LUNDI 30 DÉCEMBRE 2019 – APRÈS-MIDI

Premier message d’alerte venu de Chine

Sur la boîte mail Assistance publique-Hôpitaux de Paris (AP-HP), en provenance de ProMED que diffuse l’International Society for Infectious Diseases, s’affiche un message d’alerte. Il fait état « d’une dizaine de patients hospitalisés pour une pneumonie atypique, peut-être virale, en Chine ». 10 cas sur 1,38 milliard d’habitants : and so what ? En France, seul le Pr Arnaud Fontanet semble y prêter attention. Il dirige l’unité d’épidémiologie des maladies émergentes à l’Institut Pasteur. C’est l’un de ceux qui conseilleront ensuite le président de la République au sein du conseil scientifique. Son acuité et sa compétence de veilleur sanitaire sont sollicitées. Plus tard, il me dira : « Pour ma part, jusqu’au 10 janvier c’est une simple curiosité. Puis c’est la mise en route de la machine pasteurienne pour les tests diagnostiques à partir de cette date. Je réalise qu’il y avait une vraie menace avec les cas thaïlandais et japonais les 13 et 15 janvier, de mémoire. J’envoie le 16 janvier un mail à la direction scientifique de l’Institut Pasteur pour organiser une réunion de chercheurs qui s’est tenue mercredi 22 janvier au soir avec une bonne quinzaine d’équipes. Depuis : six heures de sommeil par nuit, sept jours sur sept. Mais probablement pas grand-chose par rapport à ce que vous vivez dans les hôpitaux. »

D’aucuns se souviennent des signaux d’alerte passés au sujet du virus du sida le 8 juin 1981, à Los Angeles. Cependant bien peu ont laissé leur nom dans l’histoire. Qui connaît le nom de la pharmacienne qui alerta son administration californienne entre octobre 1980 et mai 1981, en constatant une augmentation de la consommation de Pentamidine, un médicament jusque-là utilisé pour traiter une infection grave du poumon, apanage des immunodéprimés ? Ce sera le début du sida, une pandémie qui fera plus de 32 millions de morts. Un début qui sera parfois comparé à la crise du Covid-19. Comme certains feront un parallèle inique entre le scandale des masques et l’affaire du sang contaminé.
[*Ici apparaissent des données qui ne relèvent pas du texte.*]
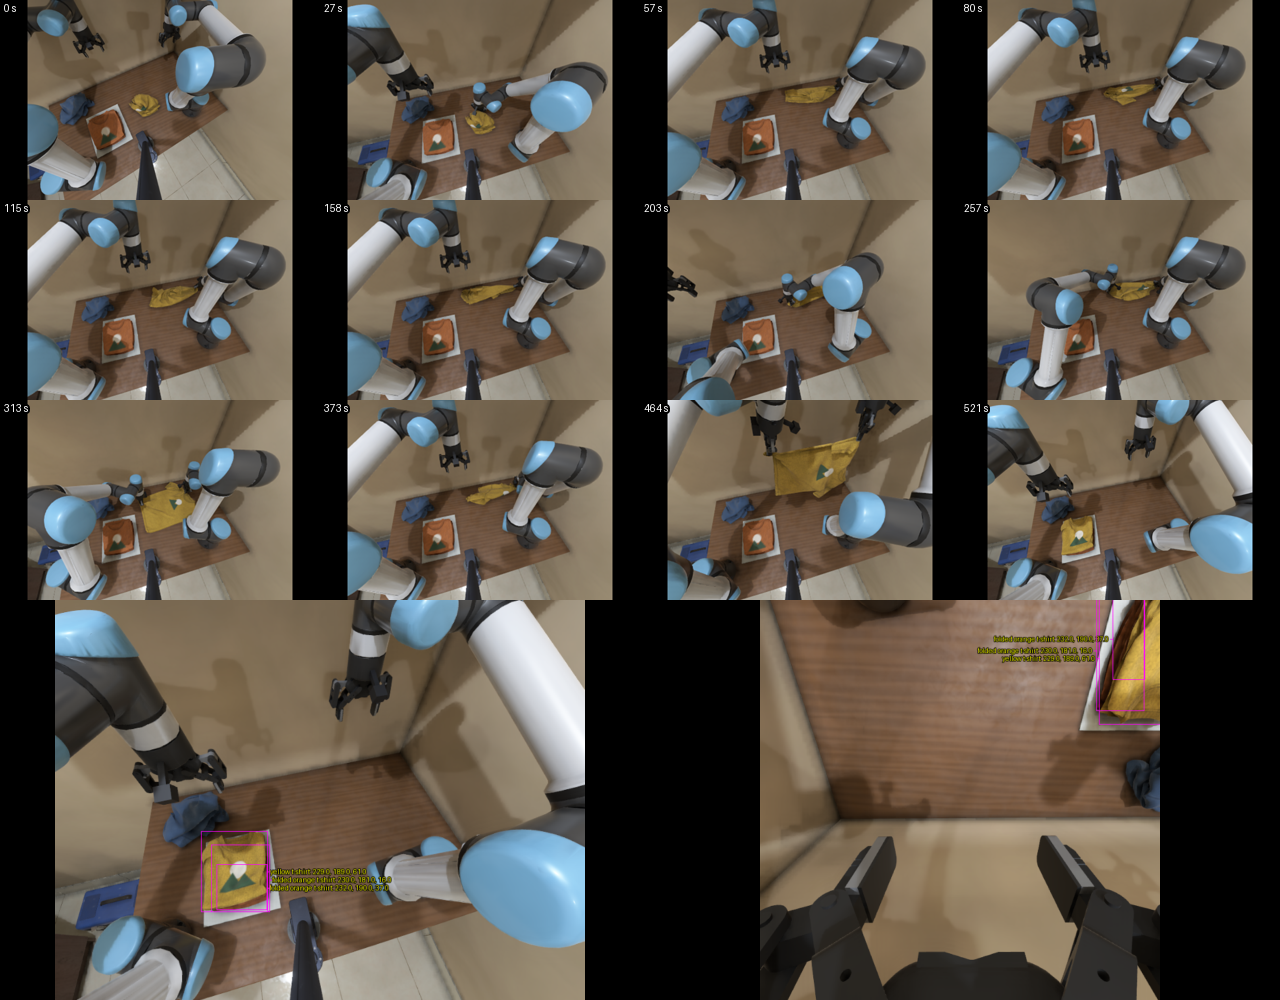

Le mail d’alerte de ProMED se confirme. Le Dr Ai Fen, la cheffe des urgences de l’hôpital central de Wuhan, fait une inquiétante découverte. Depuis plusieurs semaines, de nombreux patients sont soignés pour une étrange infection pulmonaire jusque-là inconnue. Information qui circulait déjà durant le mois de décembre sur les réseaux sociaux chinois, notamment sur WeChat (微信), l’équivalent de Facebook en Chine.

Elle apprend avec stupeur que le laboratoire chargé des tests affirme qu’il s’agit d’un coronavirus similaire au SRAS. Elle prend en photo les résultats d’analyse, les entoure d’un cercle rouge, et transfère l’image à des collègues, ainsi qu’au Centre national pour le contrôle et la prévention des maladies infectieuses, le CCDC. Parmi les destinataires de ce message se trouve le Dr Li Wenliang, ophtalmologue à l’hôpital de Wuhan.

Le même jour, il alerte ses collègues sur un forum de discussion en ligne des dangers de ce nouveau virus, comparable, selon lui, au SRAS de 2003.